E pior: é uma universalização em grande medida nominal, não é real. Muitos alunos concluem o ensino fundamental, mas na prática são analfabetos funcionais. E isso ocorre também no ensino médio e superior. Há pesquisas que mostram alunos de faculdades que não são plenamente alfabetizados. Não sabem separar um fato de uma opinião, não sabem ler e interpretar um texto um pouco mais complexo, não fazem operações aritméticas simples.

Agora, também não vamos ter a ilusão de que esse problema do qual estamos falando é uma responsabilidade unicamente do Estado brasileiro; não é. É da família brasileira, da empresa, é da nossa sociedade como um todo. As famílias e os cidadãos, nas pesquisas de opinião, demonstram uma preocupação com a questão educacional, o que é bom, mas a essa preocupação não corresponde um comprometimento efetivo no dia a dia. Isso não se reflete em acompanhamento do estudo dos filhos, interesse pela escola, oferecimento de oportunidades educacionais, de leitura para os jovens e para as crianças. 

Parece que as empresas estão mais à frente do que o setor público quando o assunto é igualdade e diversidade...

Vejo com muito bons olhos a preocupação do mundo corporativo em estar atento e implementar políticas de inclusão e aumento da diversidade em seus quadros funcionais, tanto no recrutamento quanto nos mecanismos de promoção dentro das estruturas corporativas. E vejo também nas empresas uma preocupação correta, bem-vinda e construtiva de ampliar a presença de grupos étnicos, de mulheres, de diversidade em seus quadros, tanto por uma questão ética, de representatividade, quanto por uma questão de eficiência, porque ao fazer isso a empresa se torna muito mais capaz de absorver talentos que de outro modo não estariam sendo integrados à atividade. É importante para as empresas que seus diretores tenham experiências de vida diversificadas para entender melhor os consumidores, as expectativas, a cultura. 

Como isso impacta o setor privado?

Antigamente as grandes corporações e os bancos só recrutavam egressos das melhores faculdades do país. Hoje isso mudou, e as empresas perceberam que é obtuso e errado.
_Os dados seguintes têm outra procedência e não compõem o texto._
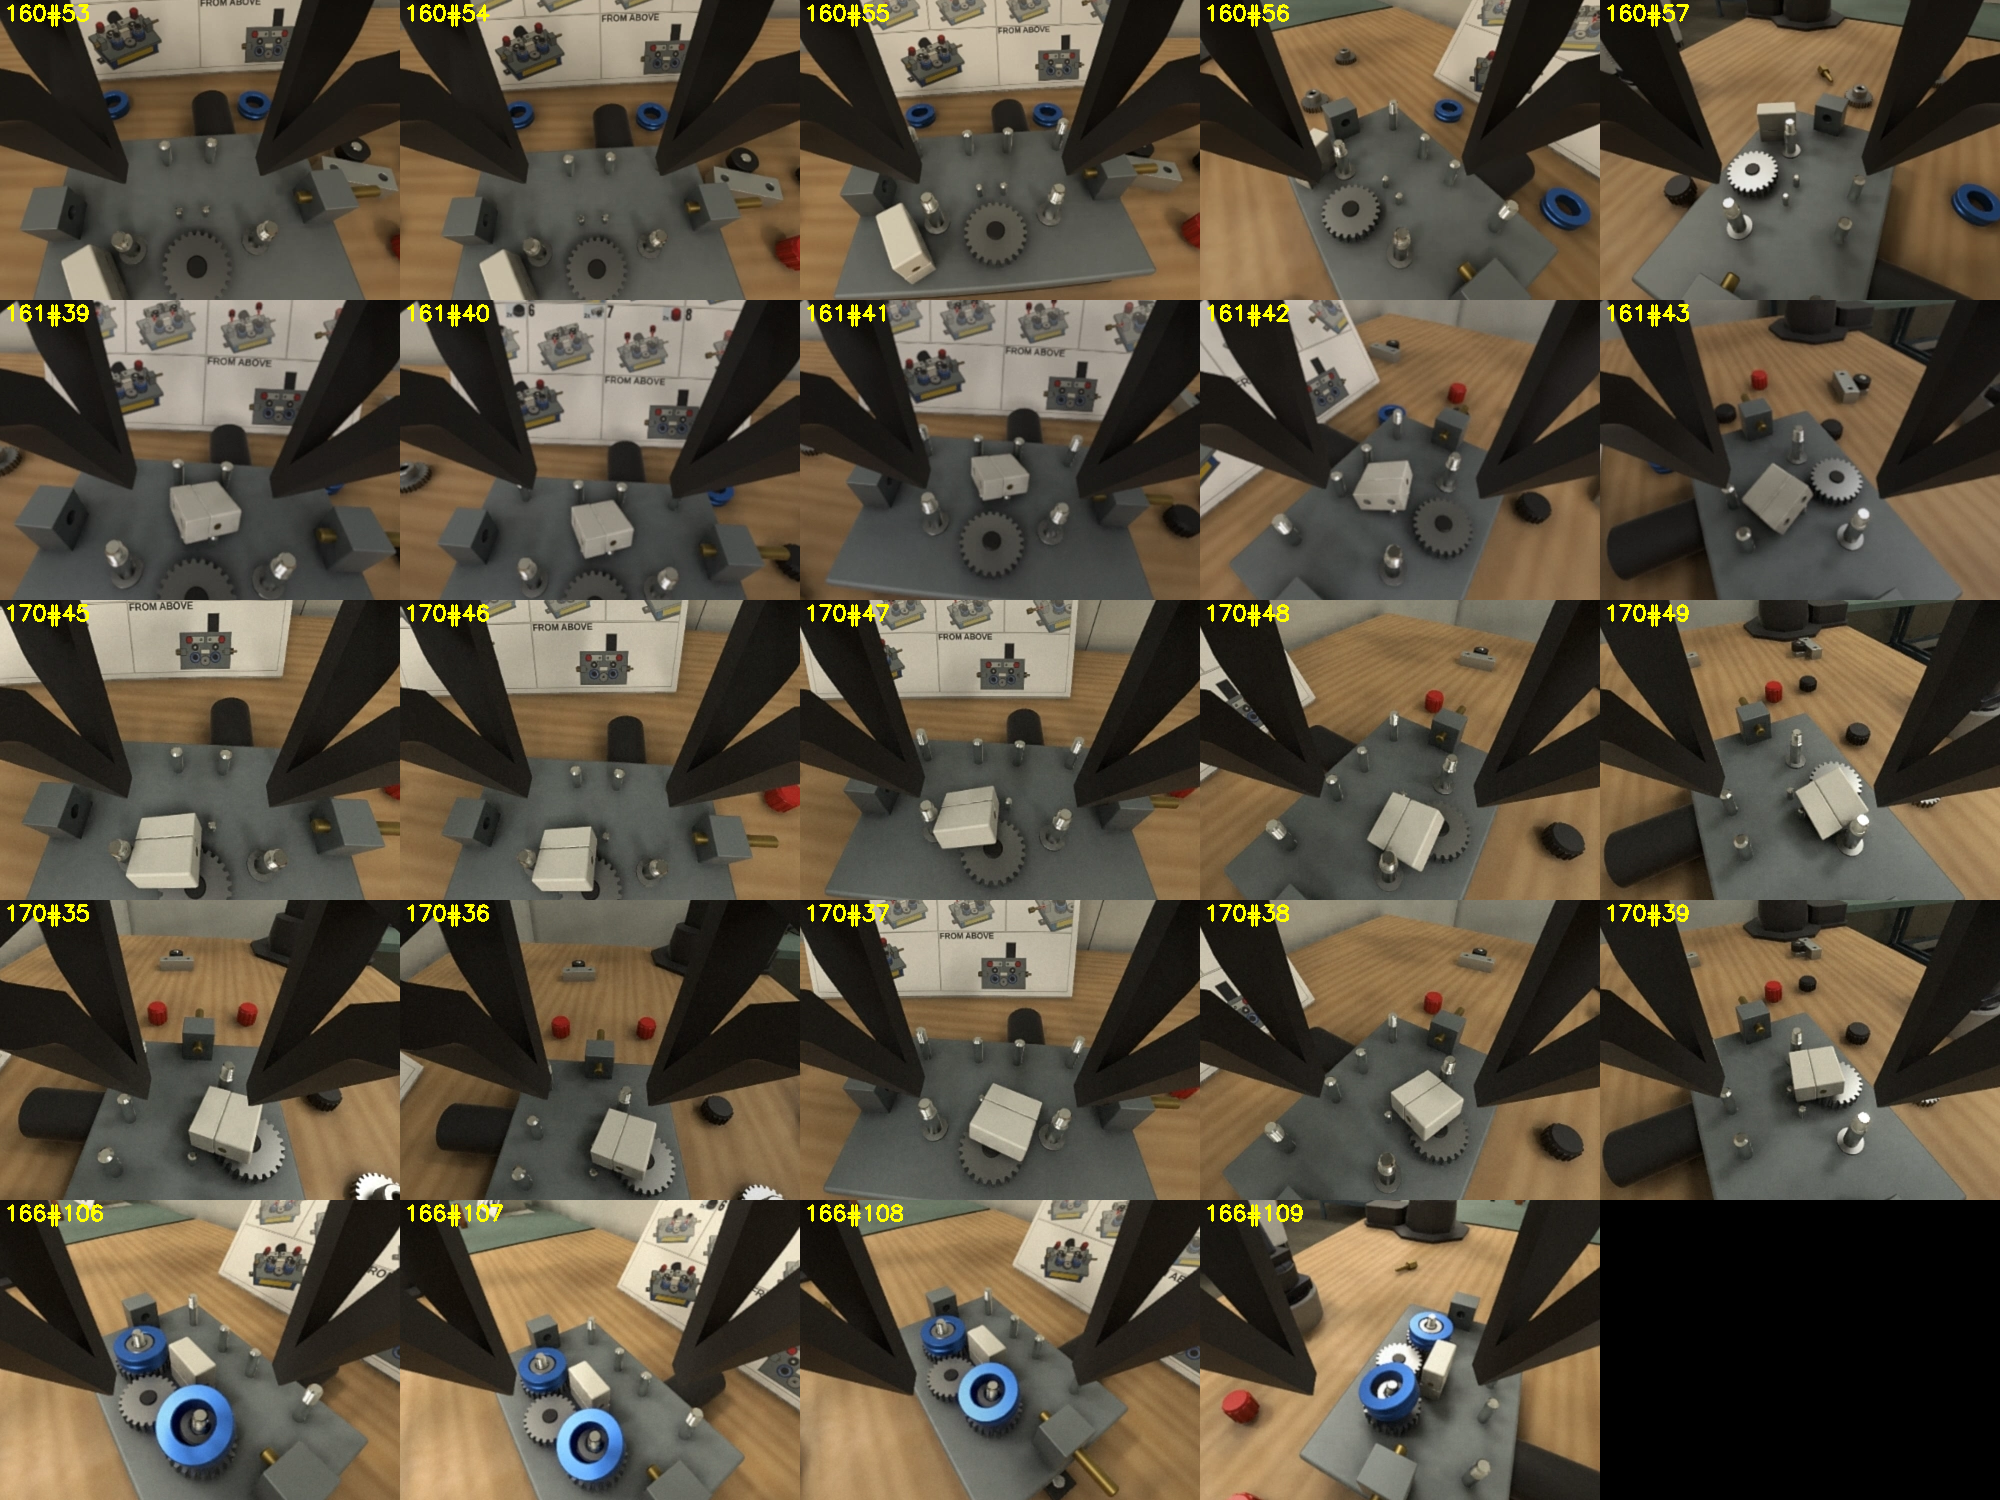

Há pessoas tremendamente talentosas, com enorme potencial de liderança e crescimento, que por uma desvantagem inicial não tiveram acesso às universidades de elite e não podem ficar de fora desse processo de recrutamento. As empresas antigamente usavam o domínio da língua inglesa como critério de seleção. Fazer isso é um gol contra. O fato de a pessoa não saber inglês não diz nada sobre sua capacidade de inovação, talento, capacidade lógica.